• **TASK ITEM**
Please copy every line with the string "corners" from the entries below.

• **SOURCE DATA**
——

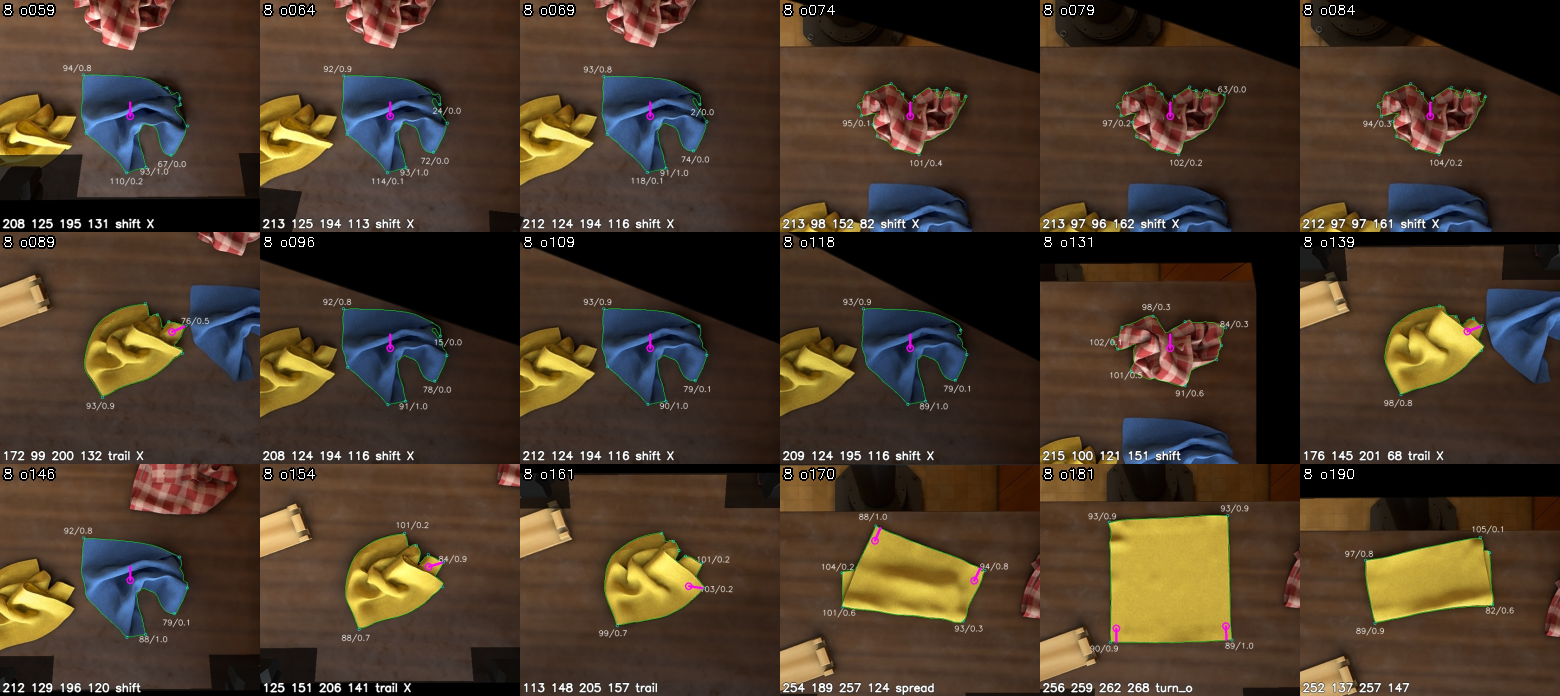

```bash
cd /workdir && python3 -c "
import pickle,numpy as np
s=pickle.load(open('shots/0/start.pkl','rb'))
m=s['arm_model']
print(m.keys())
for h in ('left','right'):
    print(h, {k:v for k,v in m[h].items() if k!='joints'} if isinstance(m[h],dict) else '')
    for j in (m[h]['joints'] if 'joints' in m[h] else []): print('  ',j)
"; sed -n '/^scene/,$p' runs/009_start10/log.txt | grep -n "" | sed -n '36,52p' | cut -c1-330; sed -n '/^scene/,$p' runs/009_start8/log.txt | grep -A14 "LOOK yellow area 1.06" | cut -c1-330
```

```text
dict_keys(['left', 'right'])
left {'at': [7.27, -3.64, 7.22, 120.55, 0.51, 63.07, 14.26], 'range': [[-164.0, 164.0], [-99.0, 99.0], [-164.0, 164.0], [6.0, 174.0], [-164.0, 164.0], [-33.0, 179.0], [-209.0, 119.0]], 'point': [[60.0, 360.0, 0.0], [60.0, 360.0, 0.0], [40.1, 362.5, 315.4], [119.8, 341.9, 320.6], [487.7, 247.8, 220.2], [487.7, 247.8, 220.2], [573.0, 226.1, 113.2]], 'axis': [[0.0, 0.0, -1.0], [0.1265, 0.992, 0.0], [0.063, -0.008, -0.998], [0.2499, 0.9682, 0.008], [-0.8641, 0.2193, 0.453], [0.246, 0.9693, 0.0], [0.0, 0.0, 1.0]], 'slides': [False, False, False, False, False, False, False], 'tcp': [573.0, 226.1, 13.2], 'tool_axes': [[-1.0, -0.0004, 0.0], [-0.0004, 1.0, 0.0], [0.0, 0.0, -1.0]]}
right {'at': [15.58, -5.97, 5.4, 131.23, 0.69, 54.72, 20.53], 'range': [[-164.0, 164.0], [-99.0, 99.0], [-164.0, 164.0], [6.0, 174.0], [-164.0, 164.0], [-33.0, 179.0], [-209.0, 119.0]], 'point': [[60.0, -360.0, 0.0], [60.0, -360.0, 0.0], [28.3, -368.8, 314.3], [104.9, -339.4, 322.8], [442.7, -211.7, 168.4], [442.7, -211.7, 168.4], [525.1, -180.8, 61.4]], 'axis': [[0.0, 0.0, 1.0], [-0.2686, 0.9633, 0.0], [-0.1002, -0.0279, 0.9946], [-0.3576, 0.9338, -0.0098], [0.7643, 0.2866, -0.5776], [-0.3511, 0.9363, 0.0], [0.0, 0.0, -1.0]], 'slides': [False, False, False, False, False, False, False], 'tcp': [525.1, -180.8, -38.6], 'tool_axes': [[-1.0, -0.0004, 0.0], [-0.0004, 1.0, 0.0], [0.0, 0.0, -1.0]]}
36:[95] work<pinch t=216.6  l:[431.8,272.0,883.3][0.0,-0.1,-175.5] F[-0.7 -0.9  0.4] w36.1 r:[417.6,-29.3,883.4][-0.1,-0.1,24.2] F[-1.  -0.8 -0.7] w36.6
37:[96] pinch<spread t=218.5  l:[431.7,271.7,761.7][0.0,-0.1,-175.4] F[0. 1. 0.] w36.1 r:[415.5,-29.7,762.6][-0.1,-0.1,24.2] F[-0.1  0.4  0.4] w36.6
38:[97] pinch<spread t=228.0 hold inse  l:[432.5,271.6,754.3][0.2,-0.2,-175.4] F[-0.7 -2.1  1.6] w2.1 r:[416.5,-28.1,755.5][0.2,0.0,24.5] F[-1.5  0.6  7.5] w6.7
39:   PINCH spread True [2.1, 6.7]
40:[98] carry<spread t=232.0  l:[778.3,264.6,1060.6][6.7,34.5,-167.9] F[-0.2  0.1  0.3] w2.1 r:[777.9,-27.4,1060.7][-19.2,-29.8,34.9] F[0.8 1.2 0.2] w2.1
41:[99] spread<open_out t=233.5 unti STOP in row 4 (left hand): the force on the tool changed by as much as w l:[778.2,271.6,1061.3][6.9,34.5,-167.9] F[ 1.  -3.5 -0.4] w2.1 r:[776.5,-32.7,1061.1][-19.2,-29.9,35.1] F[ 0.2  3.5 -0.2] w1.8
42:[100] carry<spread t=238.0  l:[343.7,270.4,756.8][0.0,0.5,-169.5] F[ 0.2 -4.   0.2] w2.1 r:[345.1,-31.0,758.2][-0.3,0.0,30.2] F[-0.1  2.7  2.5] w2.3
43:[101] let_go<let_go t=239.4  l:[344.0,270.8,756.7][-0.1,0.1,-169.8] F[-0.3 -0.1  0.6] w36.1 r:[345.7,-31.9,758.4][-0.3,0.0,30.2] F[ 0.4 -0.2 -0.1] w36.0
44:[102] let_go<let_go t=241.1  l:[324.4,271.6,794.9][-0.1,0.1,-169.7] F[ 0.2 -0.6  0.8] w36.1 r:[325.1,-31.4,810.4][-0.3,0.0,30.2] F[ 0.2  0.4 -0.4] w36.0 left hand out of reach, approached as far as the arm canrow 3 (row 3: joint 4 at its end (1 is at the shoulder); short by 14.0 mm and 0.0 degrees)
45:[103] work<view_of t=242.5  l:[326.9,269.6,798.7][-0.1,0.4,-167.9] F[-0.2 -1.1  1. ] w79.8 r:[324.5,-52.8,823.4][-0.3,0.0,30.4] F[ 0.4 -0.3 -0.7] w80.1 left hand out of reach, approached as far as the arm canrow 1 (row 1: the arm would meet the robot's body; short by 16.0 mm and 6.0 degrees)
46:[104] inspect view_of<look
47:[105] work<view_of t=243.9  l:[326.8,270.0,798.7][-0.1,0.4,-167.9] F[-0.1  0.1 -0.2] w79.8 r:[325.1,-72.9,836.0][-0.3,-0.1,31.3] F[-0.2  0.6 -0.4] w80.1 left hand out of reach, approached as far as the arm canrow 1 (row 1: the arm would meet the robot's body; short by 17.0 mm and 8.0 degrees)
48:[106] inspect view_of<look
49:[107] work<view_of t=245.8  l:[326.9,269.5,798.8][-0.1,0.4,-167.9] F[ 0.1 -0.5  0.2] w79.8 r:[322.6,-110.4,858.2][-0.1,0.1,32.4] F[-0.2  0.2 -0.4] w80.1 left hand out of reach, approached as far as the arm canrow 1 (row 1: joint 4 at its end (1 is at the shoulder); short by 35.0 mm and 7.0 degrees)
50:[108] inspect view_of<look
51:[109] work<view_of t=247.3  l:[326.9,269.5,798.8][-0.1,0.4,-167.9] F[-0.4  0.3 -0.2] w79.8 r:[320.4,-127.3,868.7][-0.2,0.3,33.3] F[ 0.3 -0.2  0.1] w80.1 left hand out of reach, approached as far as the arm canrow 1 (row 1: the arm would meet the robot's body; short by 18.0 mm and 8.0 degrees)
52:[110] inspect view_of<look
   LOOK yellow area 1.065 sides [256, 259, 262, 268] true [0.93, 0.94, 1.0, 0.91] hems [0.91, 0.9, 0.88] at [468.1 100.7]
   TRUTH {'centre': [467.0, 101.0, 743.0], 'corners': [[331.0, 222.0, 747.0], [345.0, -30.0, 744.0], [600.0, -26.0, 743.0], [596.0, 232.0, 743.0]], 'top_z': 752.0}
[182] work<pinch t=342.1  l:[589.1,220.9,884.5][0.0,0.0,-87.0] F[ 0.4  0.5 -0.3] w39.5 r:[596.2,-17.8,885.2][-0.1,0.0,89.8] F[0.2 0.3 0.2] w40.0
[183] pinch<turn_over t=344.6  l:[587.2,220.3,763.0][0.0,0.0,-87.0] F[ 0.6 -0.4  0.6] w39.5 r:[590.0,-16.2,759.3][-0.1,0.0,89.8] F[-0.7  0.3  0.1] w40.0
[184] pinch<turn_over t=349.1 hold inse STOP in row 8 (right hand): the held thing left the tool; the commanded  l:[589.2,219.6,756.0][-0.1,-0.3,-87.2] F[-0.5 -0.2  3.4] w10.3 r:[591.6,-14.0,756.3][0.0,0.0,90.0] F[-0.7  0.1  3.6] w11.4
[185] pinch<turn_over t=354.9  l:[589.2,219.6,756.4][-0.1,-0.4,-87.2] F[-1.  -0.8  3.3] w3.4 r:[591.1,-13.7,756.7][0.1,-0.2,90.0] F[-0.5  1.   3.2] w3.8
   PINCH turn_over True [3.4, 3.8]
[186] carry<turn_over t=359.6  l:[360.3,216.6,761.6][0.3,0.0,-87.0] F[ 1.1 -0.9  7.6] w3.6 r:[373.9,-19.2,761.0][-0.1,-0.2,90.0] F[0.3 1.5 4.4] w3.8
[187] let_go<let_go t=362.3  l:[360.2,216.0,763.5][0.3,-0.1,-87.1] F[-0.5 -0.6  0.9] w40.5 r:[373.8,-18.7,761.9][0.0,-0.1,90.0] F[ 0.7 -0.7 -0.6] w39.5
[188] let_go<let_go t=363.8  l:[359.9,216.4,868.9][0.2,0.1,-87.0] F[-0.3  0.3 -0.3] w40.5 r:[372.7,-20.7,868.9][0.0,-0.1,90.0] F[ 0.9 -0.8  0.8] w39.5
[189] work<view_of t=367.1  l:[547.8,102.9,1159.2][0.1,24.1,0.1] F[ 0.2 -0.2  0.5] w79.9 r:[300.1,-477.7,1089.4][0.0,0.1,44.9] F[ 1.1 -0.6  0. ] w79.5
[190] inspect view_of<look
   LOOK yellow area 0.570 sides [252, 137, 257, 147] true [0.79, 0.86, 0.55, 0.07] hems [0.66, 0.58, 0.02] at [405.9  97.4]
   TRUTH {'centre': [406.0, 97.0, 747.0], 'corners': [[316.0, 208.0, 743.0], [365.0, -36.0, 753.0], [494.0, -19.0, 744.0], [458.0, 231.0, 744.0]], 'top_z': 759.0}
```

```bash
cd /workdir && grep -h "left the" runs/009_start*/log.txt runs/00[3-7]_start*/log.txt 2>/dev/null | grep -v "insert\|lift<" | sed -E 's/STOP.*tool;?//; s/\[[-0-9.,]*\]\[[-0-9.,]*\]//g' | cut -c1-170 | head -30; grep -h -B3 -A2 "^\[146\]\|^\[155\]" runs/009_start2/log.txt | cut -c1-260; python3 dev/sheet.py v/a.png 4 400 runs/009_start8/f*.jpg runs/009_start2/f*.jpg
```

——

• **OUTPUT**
   TRUTH {'centre': [467.0, 101.0, 743.0], 'corners': [[331.0, 222.0, 747.0], [345.0, -30.0, 744.0], [600.0, -26.0, 743.0], [596.0, 232.0, 743.0]], 'top_z': 752.0}
   TRUTH {'centre': [406.0, 97.0, 747.0], 'corners': [[316.0, 208.0, 743.0], [365.0, -36.0, 753.0], [494.0, -19.0, 744.0], [458.0, 231.0, 744.0]], 'top_z': 759.0}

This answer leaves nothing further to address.